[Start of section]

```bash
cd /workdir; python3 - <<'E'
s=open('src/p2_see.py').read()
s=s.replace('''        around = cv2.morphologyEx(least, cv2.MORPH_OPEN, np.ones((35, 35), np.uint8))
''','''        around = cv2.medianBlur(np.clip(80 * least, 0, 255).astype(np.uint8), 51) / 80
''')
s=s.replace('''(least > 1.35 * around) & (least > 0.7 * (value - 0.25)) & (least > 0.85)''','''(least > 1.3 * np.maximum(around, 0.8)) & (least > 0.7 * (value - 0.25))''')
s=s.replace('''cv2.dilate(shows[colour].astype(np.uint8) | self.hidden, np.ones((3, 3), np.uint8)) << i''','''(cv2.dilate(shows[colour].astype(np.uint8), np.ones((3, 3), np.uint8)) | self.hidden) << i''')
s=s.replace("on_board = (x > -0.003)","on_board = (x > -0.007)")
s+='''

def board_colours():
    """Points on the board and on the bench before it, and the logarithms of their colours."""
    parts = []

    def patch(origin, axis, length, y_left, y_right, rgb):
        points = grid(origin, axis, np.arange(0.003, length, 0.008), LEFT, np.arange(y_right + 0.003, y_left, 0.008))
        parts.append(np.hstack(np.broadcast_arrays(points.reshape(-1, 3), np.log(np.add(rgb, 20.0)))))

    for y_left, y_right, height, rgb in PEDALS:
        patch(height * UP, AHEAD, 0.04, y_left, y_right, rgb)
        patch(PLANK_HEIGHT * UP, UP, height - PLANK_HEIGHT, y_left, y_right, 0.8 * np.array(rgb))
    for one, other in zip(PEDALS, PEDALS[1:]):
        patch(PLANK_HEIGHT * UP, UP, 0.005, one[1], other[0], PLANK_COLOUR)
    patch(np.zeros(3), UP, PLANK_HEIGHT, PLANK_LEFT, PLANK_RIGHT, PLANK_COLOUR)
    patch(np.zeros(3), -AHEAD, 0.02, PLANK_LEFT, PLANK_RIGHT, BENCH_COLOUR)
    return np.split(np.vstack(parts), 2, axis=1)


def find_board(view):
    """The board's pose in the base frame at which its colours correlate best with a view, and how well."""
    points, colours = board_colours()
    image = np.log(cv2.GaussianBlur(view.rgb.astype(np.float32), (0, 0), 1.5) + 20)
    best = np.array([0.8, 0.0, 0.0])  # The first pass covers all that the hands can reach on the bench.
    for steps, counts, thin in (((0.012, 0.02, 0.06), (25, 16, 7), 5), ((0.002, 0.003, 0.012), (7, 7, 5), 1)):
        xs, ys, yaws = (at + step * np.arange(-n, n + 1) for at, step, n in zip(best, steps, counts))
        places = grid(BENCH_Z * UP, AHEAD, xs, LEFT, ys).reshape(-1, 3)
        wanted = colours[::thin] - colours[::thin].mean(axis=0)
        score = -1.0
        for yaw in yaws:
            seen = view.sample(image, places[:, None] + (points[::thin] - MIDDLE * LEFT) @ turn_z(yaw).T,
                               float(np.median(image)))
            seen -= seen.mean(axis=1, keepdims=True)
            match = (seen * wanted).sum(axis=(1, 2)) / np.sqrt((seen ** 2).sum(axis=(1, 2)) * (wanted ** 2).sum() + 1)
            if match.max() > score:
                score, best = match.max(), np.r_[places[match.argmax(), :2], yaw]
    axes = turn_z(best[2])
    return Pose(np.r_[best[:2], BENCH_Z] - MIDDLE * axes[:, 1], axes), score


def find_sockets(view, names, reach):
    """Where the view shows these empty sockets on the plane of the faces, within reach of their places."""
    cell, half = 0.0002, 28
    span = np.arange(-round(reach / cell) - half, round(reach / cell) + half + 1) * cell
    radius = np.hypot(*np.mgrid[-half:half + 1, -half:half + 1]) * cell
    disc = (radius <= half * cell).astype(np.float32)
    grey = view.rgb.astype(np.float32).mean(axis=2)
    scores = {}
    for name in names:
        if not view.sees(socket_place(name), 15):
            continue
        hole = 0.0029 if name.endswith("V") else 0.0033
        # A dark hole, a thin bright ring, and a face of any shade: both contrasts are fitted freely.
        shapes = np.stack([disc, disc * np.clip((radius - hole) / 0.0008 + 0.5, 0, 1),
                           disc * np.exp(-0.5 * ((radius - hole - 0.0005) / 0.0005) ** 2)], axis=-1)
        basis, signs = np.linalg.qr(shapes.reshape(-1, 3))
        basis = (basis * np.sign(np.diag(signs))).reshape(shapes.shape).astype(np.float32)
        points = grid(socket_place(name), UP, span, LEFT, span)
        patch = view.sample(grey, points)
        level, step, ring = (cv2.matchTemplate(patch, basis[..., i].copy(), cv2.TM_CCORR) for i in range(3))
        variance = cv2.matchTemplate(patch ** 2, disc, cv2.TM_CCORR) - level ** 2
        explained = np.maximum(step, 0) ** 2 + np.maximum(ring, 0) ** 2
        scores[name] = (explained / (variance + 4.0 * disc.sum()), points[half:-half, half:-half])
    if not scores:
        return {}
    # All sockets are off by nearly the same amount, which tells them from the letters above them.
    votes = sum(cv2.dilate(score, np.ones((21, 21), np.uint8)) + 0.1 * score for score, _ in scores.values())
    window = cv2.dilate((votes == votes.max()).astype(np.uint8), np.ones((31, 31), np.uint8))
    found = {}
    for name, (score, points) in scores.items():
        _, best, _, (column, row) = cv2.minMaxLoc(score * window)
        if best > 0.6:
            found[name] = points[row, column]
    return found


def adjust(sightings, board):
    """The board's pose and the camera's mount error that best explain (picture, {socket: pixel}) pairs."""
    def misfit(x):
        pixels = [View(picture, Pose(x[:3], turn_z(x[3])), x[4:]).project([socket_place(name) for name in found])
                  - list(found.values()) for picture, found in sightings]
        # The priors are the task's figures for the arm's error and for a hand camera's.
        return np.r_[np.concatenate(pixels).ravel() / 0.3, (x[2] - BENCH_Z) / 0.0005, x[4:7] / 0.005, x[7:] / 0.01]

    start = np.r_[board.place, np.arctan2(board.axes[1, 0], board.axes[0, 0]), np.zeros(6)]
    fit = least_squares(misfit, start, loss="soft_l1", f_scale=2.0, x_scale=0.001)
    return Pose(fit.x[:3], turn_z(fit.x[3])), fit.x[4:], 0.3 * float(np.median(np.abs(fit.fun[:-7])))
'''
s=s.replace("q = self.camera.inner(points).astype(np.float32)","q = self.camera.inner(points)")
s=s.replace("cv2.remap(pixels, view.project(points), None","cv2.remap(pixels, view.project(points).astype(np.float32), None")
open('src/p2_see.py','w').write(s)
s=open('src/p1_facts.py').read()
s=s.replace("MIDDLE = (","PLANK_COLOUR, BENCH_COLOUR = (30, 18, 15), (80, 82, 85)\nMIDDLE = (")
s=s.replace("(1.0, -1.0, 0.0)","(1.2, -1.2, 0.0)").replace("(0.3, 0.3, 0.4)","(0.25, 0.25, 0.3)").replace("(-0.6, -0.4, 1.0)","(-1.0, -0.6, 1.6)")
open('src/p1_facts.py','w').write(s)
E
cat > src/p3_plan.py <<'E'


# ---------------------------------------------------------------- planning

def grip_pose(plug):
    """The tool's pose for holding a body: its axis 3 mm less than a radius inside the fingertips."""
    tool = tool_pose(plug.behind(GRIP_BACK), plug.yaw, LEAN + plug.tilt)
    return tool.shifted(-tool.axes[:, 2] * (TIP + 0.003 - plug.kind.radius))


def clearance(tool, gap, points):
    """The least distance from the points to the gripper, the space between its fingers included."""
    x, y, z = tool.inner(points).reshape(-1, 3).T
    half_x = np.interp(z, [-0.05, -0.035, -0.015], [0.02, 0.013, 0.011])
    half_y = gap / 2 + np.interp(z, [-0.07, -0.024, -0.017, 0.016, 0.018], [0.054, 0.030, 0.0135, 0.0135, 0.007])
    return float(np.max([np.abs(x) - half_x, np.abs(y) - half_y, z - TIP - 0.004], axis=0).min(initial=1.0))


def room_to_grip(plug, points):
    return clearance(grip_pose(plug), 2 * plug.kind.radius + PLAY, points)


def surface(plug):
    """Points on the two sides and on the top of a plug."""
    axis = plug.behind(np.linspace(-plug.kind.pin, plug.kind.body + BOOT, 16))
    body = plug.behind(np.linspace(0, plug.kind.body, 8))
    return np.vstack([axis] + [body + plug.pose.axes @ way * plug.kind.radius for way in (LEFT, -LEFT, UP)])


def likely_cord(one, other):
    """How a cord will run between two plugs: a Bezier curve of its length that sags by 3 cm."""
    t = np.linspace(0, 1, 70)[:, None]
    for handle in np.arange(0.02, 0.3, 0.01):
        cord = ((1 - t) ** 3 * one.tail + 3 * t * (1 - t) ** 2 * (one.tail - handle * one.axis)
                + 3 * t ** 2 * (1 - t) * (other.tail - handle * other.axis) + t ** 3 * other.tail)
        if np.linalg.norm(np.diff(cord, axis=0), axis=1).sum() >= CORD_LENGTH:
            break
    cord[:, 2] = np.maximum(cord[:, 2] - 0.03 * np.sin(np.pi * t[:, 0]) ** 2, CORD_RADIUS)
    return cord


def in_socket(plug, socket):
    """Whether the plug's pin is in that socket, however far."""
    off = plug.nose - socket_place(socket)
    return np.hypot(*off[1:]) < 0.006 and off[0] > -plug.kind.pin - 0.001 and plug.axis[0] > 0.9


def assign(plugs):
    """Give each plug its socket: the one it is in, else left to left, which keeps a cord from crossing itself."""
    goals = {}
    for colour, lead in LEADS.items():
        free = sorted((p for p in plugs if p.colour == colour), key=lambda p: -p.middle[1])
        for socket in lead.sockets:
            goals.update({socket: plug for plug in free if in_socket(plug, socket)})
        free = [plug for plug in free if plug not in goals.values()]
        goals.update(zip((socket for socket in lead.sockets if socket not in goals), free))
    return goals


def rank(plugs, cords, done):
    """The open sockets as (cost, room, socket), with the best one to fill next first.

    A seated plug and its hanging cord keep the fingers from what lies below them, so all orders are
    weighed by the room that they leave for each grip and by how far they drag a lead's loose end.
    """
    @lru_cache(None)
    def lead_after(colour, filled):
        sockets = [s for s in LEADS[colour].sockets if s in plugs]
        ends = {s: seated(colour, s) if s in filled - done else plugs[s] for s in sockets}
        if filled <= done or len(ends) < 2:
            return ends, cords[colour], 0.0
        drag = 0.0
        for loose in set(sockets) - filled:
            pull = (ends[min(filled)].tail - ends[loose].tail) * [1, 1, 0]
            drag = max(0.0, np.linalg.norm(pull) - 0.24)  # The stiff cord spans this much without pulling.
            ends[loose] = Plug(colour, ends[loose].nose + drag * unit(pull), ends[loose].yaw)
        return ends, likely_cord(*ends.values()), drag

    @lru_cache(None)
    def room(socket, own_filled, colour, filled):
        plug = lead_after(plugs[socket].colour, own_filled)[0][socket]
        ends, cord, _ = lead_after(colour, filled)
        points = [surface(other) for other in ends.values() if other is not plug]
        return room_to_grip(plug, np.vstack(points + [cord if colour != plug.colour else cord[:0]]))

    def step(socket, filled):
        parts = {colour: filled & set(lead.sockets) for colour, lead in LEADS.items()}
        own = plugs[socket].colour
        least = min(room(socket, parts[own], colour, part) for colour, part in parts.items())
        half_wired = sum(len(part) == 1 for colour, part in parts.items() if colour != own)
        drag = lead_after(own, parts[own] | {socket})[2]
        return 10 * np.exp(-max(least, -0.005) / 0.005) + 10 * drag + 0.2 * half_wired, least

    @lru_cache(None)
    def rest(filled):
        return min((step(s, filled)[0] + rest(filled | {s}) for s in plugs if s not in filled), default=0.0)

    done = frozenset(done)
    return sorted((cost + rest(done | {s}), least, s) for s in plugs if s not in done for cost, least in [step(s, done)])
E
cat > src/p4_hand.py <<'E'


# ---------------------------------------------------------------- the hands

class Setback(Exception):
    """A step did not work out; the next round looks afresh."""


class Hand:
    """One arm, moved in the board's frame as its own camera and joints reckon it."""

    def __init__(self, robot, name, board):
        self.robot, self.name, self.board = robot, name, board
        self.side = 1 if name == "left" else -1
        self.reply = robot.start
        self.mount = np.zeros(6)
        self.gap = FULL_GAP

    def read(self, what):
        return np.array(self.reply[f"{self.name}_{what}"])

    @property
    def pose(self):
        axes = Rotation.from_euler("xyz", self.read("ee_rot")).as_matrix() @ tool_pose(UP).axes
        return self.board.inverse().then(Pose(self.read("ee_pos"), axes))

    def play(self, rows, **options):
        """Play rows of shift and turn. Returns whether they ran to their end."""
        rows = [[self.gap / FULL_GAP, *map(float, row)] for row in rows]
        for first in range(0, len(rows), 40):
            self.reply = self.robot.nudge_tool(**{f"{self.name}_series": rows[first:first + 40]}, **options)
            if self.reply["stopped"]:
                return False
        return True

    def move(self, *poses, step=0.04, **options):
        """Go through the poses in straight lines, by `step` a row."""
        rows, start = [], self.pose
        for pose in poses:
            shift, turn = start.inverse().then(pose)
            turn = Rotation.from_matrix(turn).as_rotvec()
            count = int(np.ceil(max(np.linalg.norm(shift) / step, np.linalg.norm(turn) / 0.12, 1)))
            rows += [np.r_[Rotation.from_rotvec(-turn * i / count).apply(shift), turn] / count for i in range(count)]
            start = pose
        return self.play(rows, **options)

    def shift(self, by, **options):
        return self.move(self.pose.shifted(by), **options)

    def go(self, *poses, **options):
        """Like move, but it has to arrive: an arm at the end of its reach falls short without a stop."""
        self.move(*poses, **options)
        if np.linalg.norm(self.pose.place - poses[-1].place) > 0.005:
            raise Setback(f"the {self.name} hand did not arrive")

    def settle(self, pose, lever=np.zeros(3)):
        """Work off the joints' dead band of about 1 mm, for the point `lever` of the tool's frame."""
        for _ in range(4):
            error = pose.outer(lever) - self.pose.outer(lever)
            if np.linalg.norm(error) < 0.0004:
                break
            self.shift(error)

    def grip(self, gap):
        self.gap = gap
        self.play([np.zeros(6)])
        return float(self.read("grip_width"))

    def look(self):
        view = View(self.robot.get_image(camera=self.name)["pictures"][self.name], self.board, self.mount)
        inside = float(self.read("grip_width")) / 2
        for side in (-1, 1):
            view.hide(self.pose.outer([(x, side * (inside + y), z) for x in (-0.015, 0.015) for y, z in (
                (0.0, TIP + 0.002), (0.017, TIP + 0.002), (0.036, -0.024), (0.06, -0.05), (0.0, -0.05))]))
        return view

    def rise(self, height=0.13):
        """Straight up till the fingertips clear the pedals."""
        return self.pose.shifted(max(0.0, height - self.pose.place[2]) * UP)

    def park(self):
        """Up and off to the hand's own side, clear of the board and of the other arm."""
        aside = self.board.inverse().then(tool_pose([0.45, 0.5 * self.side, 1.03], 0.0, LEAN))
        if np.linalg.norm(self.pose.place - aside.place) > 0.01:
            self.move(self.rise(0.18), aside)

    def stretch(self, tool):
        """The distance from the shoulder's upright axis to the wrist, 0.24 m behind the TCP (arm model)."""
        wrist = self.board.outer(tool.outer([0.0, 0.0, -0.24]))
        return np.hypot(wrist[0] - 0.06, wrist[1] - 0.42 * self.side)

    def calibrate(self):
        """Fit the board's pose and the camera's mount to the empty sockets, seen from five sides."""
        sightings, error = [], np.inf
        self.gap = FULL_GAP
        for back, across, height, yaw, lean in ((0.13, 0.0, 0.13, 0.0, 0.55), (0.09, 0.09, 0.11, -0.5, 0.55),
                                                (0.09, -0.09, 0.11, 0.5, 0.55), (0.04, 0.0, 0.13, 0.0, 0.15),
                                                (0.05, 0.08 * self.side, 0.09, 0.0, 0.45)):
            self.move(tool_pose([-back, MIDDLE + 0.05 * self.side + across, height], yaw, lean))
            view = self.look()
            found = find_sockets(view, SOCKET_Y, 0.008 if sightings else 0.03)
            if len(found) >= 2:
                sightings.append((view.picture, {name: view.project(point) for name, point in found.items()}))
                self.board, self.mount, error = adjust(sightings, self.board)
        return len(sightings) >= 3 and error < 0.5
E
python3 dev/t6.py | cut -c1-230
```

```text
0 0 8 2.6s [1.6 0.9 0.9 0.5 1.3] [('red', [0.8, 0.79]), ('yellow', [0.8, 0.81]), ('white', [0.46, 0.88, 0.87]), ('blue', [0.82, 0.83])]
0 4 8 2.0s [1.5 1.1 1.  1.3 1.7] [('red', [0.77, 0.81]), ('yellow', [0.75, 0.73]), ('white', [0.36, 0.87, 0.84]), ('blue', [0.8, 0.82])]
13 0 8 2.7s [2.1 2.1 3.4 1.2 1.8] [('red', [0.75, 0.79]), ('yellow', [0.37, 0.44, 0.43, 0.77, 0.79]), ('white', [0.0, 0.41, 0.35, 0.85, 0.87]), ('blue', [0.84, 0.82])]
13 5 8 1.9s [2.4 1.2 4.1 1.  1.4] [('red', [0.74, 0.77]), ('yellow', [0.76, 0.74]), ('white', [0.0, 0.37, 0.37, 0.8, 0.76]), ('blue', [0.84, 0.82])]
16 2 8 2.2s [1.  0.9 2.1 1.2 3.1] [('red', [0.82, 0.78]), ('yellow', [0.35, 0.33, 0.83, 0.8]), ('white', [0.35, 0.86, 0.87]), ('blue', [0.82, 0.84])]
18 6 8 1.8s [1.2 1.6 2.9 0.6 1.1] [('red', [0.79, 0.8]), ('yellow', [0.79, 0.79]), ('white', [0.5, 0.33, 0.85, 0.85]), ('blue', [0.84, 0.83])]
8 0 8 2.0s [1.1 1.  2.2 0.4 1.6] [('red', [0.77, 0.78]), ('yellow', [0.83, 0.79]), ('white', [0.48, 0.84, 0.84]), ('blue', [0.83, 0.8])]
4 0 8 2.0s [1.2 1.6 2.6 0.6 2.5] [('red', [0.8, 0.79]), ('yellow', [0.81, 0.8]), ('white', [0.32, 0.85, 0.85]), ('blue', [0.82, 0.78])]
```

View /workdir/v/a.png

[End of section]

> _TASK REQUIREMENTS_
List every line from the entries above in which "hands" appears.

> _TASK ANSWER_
    best = np.array([0.8, 0.0, 0.0])  # The first pass covers all that the hands can reach on the bench.
# ---------------------------------------------------------------- the hands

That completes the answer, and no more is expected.